Exercice illégal de la profession de sage-femme : Ce que dit la loi
In Senegal, the midwifery profession is at the heart of a major legal contradiction. Essential players in maternal and neonatal health, midwives nevertheless practice under an outdated legal framework, inherited from a law adopted in 1966, now considered ill-suited to the realities of the modern healthcare system. The 1966 law, which still governs the profession, was passed in a context where midwives were considered medical auxiliaries, strictly subordinate to physicians.
Since then, their scope of practice has expanded considerably: pregnancy monitoring, normal deliveries, postnatal care, family planning, and sexual and reproductive health services. But "this evolution of practices has not been accompanied by an update of the legal framework, creating a grey area with serious consequences," according to Bigue Ba Mbodj, president of the National Association of State Midwives of Senegal (ANSFES).
When asked about the legality of practicing the profession, lawyer Aïssatou Kanté Faye, a member of the Association of Senegalese Women Lawyers (AIS), explained that "the current situation exposes midwives to a real legal risk."
According to her, "as long as the 1966 law is not reformed, midwives practice in total legal insecurity. In the current state of the law, the medical acts they perform can be considered illegal, even though they are essential to the health system," she explains.
In the absence of an updated text clearly defining their skills and status, the actions taken by midwives can, from a strictly legal point of view, be considered as an illegal practice of medicine.
Theoretical risks, but very real ones.
A strict interpretation of the law stipulates that anyone performing medical acts without legally recognized authorization is subject to criminal penalties. While such prosecutions are rare in practice, the risk remains, placing midwives in a position of permanent legal vulnerability. "Legally, they could even decide to stop working, because they are practicing illegally," warns the legal expert.

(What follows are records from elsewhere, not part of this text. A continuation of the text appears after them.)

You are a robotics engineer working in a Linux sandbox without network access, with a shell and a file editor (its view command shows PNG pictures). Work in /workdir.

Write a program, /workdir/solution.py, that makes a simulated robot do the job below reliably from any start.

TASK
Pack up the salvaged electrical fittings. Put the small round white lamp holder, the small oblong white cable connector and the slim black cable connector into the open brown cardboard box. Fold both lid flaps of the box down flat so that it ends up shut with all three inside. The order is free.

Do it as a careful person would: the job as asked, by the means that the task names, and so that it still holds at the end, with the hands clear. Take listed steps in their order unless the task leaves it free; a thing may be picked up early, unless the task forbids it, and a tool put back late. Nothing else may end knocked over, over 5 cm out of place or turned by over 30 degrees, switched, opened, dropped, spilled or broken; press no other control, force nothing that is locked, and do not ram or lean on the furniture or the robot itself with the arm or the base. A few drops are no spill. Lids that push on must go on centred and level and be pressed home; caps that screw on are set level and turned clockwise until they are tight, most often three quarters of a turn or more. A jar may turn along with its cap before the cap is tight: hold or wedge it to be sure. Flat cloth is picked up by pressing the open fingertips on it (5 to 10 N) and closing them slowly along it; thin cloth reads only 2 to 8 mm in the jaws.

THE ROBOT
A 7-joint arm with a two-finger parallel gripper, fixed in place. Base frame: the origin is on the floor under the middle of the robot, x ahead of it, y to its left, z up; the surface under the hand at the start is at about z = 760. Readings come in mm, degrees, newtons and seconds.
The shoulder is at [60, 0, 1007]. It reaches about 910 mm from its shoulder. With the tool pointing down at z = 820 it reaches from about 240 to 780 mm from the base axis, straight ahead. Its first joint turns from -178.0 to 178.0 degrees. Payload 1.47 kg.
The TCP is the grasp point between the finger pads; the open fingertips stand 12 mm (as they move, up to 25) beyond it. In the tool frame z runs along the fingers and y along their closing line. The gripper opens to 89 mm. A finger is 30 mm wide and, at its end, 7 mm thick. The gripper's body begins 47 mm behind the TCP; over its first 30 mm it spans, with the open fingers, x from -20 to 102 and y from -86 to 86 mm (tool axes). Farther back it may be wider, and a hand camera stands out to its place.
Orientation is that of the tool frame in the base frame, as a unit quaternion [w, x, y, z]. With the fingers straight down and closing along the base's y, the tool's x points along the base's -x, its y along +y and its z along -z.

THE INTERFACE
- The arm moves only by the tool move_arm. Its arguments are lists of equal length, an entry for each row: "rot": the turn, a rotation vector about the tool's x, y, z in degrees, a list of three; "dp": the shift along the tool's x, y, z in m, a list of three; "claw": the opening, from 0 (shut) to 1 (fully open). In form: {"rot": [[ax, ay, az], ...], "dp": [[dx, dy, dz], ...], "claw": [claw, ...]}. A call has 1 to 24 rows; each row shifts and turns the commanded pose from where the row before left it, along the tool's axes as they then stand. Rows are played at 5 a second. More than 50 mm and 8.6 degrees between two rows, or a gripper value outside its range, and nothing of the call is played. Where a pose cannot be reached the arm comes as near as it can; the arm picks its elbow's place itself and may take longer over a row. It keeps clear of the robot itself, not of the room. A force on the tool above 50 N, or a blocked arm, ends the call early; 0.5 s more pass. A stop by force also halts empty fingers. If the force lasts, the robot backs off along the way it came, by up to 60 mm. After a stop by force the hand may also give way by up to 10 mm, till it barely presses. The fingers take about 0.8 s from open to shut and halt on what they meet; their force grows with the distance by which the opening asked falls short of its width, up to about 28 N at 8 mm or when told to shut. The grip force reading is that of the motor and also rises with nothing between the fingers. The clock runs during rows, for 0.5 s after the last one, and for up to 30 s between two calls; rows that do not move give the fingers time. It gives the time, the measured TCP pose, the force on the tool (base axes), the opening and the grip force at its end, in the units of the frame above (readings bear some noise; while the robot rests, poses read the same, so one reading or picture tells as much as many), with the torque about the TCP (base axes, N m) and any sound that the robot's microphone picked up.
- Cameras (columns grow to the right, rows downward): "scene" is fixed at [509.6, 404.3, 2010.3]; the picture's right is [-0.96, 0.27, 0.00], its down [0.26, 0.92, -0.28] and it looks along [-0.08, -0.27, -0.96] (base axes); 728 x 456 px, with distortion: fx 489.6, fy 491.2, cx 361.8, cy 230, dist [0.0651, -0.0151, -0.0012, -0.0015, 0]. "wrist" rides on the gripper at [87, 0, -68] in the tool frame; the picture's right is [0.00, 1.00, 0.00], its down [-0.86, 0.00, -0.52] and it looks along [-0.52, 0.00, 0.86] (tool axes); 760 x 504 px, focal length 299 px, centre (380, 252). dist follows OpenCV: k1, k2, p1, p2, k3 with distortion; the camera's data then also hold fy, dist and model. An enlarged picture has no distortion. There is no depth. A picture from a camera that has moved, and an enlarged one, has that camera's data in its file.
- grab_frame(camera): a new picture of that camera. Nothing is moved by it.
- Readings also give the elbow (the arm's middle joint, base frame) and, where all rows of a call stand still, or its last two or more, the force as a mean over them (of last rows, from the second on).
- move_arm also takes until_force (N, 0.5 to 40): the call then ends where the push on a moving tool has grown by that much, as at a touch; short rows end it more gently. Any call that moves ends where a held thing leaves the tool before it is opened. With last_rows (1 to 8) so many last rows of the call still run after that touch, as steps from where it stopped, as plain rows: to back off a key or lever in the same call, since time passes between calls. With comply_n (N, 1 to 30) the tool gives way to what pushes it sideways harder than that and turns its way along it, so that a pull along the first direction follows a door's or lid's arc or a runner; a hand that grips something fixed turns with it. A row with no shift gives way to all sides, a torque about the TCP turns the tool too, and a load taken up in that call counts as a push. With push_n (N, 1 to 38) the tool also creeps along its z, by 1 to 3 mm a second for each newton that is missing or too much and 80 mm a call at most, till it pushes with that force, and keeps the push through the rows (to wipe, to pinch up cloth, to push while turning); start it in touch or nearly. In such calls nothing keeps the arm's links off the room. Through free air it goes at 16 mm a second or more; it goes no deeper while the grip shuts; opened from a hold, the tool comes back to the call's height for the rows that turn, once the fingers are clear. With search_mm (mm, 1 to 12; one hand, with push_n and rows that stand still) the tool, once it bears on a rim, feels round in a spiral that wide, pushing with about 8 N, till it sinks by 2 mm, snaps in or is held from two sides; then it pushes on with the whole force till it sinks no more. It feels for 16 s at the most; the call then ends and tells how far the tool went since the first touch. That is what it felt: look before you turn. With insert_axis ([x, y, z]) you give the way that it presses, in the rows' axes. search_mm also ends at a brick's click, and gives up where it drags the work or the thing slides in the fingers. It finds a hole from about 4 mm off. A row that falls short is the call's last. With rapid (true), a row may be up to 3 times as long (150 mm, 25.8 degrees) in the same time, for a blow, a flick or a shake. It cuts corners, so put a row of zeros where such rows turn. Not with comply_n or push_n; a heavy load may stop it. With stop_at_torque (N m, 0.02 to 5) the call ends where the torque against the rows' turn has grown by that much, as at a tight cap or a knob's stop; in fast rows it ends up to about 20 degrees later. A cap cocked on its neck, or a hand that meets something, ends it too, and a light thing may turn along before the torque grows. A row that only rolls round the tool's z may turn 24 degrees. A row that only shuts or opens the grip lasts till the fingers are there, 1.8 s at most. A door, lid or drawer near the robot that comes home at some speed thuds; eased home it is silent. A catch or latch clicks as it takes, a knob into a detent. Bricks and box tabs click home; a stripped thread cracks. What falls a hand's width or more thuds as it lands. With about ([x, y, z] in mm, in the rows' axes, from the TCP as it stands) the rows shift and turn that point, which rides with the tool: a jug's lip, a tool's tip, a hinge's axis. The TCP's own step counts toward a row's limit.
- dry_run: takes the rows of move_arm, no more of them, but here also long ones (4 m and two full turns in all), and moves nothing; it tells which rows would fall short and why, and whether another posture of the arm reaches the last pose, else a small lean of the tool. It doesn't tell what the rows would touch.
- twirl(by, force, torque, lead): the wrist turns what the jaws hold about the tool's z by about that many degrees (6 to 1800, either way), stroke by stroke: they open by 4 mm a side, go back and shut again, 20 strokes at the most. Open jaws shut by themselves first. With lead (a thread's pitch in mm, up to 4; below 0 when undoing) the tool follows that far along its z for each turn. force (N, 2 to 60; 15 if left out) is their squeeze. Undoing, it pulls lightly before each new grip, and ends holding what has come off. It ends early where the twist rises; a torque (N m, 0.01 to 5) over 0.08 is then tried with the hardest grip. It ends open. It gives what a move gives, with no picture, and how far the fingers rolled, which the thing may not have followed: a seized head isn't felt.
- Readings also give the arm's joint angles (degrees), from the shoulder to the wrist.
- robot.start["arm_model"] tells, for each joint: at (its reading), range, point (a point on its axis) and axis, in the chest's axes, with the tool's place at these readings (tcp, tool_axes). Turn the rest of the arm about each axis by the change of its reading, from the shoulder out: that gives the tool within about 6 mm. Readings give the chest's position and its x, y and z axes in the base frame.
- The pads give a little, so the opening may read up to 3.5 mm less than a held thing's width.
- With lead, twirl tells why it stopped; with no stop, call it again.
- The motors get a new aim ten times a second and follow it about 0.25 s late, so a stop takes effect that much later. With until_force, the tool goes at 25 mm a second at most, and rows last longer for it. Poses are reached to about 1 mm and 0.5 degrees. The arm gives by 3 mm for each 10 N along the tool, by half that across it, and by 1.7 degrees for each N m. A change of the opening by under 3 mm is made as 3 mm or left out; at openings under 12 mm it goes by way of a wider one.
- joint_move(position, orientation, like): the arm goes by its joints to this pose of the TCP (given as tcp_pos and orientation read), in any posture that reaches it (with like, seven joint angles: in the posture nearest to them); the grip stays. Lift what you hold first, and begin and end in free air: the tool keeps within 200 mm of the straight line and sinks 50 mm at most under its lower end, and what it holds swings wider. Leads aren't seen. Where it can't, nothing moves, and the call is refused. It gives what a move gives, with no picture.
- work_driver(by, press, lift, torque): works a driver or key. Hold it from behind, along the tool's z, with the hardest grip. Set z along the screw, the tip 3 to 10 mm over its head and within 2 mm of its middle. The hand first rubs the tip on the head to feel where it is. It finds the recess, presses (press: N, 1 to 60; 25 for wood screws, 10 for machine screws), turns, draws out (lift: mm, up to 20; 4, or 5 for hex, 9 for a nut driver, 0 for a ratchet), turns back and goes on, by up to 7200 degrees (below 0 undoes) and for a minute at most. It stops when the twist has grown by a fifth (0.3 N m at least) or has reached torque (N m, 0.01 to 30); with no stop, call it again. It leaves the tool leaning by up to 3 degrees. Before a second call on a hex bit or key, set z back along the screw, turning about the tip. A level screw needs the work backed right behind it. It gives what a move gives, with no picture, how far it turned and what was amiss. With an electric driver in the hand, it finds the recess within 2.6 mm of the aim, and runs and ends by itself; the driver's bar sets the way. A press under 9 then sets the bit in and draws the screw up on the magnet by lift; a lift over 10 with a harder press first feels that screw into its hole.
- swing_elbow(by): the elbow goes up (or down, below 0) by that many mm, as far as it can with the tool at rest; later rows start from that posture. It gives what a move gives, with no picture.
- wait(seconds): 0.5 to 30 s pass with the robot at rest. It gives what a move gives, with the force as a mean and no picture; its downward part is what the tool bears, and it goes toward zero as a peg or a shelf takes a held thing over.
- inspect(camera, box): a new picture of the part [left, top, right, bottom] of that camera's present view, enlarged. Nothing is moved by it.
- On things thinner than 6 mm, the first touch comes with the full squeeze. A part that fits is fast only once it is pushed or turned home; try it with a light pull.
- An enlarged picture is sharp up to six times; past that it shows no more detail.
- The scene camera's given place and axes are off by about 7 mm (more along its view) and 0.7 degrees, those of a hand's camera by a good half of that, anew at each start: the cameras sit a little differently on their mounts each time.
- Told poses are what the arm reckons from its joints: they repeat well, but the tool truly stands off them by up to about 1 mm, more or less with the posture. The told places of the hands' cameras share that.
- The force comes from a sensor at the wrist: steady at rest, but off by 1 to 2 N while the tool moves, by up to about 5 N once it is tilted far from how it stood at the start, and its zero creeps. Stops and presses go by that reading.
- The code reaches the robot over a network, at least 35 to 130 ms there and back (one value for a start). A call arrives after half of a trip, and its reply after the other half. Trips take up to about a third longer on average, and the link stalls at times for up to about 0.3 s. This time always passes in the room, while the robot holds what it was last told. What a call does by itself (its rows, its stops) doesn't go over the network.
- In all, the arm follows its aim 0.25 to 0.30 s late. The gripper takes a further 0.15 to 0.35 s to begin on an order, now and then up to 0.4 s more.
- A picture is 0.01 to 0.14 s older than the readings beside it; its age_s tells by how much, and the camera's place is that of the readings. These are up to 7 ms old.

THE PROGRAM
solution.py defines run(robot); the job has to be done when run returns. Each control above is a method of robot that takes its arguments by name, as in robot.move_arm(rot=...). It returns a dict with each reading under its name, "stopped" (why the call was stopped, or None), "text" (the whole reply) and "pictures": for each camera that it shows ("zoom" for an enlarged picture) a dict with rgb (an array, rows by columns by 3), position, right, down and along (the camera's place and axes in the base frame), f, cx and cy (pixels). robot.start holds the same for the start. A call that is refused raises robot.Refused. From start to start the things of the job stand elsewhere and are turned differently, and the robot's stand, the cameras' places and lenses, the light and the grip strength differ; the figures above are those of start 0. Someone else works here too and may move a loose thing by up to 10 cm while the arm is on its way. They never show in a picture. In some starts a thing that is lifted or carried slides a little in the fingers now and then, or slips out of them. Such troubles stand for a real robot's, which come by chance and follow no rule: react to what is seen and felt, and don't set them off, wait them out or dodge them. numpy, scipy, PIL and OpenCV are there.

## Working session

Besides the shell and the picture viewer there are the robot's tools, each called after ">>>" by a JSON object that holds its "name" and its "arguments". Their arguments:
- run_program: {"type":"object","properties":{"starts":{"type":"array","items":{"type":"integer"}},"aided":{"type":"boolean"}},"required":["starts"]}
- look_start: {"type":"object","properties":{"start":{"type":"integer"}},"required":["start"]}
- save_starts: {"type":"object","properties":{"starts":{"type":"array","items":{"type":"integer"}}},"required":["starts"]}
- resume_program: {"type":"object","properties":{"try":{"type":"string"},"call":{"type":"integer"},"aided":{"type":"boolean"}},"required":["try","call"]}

The dead end of the Order of Midwives
The creation of a national Order of Midwives, regularly mentioned as a solution, faces a fundamental obstacle: the lack of clear legal recognition of their professional status. "Without prior reform of the 1966 law, no Order of Midwives can be legally sound. As long as their status remains undefined, the actions they perform cannot be fully recognized by the State," emphasizes Aïssatou Kanté Faye.
Beyond the legal aspect, this situation poses a genuine public health problem. Midwives are one of the cornerstones of the fight against maternal and neonatal mortality, particularly in rural areas where they are sometimes the only healthcare professionals available.
Training, recruiting, and assigning midwives while allowing them to operate in a legal gray area presents a paradox that many stakeholders are now calling to be rectified. For legal experts and healthcare professionals, the solution lies in an urgent reform of the 1966 law, in order to "explicitly recognize the midwifery profession, clearly define their competencies, legally secure the actions they perform, and create the legal foundations for a recognized professional order. Without this reform, midwives will continue to practice in a state of legal insecurity incompatible with the importance of their role in the Senegalese healthcare system."